Уже стемнело, и ветер завывал всё злее, грозясь сбить с ног и снести в пропасть – когда Лайхе отыскал-таки укромное место для ночлега под прикрытием гор. Забравшись в палатку, все разместились вокруг тлеющего котелка-жаровни в привычной уютной тесноте.
Алиса разделила спальный мешок с парнишкой, так и не пришедшим в себя. Когда она прижалась к нему, подросток вздрогнул и пробормотал что-то вроде: «Рыба! ры-ба…»
– Тише, тише, – прошептала Алиса, обнимая мальчишку одной рукой. – Всё будет хорошо. Мы тебя вылечим… как же к тебе обращаться-то, знать бы ещё…
– Его зовут Йон, – неожиданно промолвил из темноты Лайхе. – Из долины Вересковая Впадина. Учится на летуна: третий лётный отряд Гнезда.
– Что? – поразилась Алиса. – Откуда ты его знаешь?
– Я и не знаю. Это ты читать не умеешь: а у него всё на лице написано! – и Лайхе умолк.
Алиса хотела было возмутиться, но потом призадумалась. На лице? Ну, да, эти цветные бисеринки на щеках… Значит, вот для чего они загорцам! Всё равно, что узоры у медведей.
В темноте зашуршал соседний спальный мешок.
– Алиса, – шепнула Милашка.
– Да?
– То, что т-ты сегодня говорила… Это б-было очень здорово! Ты такая… я даже не знаю, как сказать.
– Ладно тебе. Давай спать!
– Нет, п-правда, слушай, – голос Милашки подрагивал. – Ты храбрая, и справедливая, и вообще… – девушка сделала небольшую паузу. – Не боишься брать на себя ответственность за других, вот. И за мальчика тоже. Лишь бы он был здоров.
– Будет. Мы сделаем всё, что сможем; а где не сможем – найдём тех, кто смогут больше.
– Да, только бы всё наладилось… Вообще, если честно, я сначала сама испугалась. Голова ведь самая малоизученная область. Помнишь же этих туманников, брр! А если вдруг мальчик вернётся, но уже… не собой? Вдруг получится новый Кипяток?
– Кто-кто?
– Ну… Это страшная история, вообще-то. Может, не надо на ночь?
– Да ладно тебе, – Алиса невольно улыбнулась в темноте. – Никогда ещё страшные истории ночью не слушала!
– А мы, б-бывало, с друзьями по ночам рассказывали… Ну, ладно, слушай, – спальный мешок зашуршал громче: Милашка повернулась к подруге, устроившись поудобней.
– Это случилось в пятьсот шестнадцатом году, я как раз в школе Канцелярии училась. Тогда вообще было какое-то безумное время: отголоски войны, не иначе. Всякие пророки объявлялись, механомистики, про летающую тарелку опять же рассказы ходили… Ну, в общем, в столице появился маньяк. Скрывался в трущобах, ночами ловил кукол – и разбирал на части!
– Ужас.
– Ага. Сначала валили на дефов, потом нашли общий почерк и перепугались. То ли четыре, то ли пять жертв за ним было, и никак его не могли поймать. Предполагали, что это парокурильщик, у которого совсем мозги отказали от перекура; поэтому его и прозвали «Кипяток». А когда Канцелярия его всё же взяла – оказалось, что это студент Университета, с кафедры механатомии. Потому он и был такой ловкий с инструментами!
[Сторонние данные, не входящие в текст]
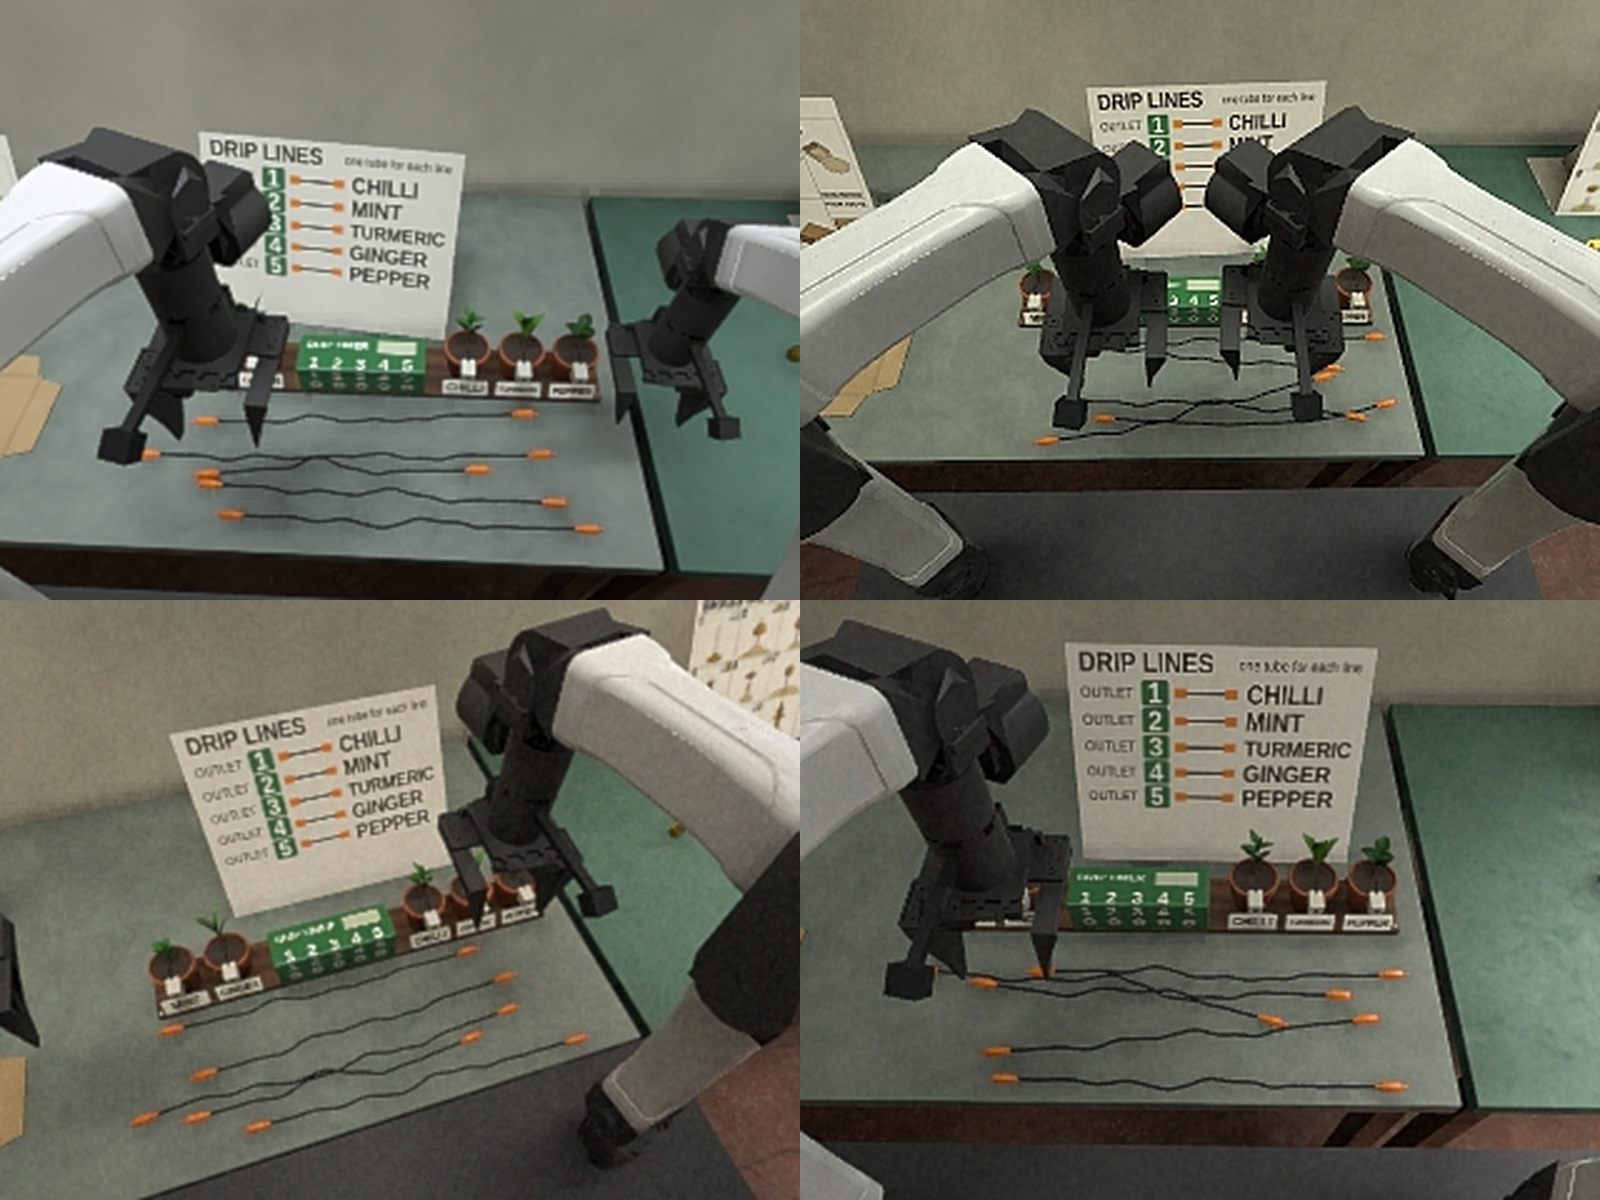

Как-то его там звали, вроде, Кураж… не помню. Но он, короче, был такой талантливый, учился у какого-то там великого профессора или доцента, тоже фамилию забыла. А потом однажды отправился в одиночную экспедицию, на поиски захоронений древних кукол-первопредков – и пропал. А объявился больше года спустя, уже изменившимся, и стал маньячить. Некоторые думают, что это он туманникам в степи попался, другие – что травму головы получил… Но что спятил, это факт.
Скандал был страшный. Того доцента, его учителя, отстранили от работы: он где-то так и пропал. А Кипятка казнили смертью, впервые за много лет. Даже не стали от него запчастей брать – расплавили живьём.
– Как расплавили?
– В ковше с кипящим металлом, на площади! И знаешь, какие были его последние слова? – в голосе Милашки прозвучали отголоски сладкого, детского ужаса пополам с восторгом.
– Когда его уже на крюке в ковш опускали, и одежда на нём горела – он, говорят, посмотрел на восток, где солнце всходило, усмехнулся и сказал: «Прощай, детка. Возвращайся скорее!» И никто так и не узнал, что он имел в виду.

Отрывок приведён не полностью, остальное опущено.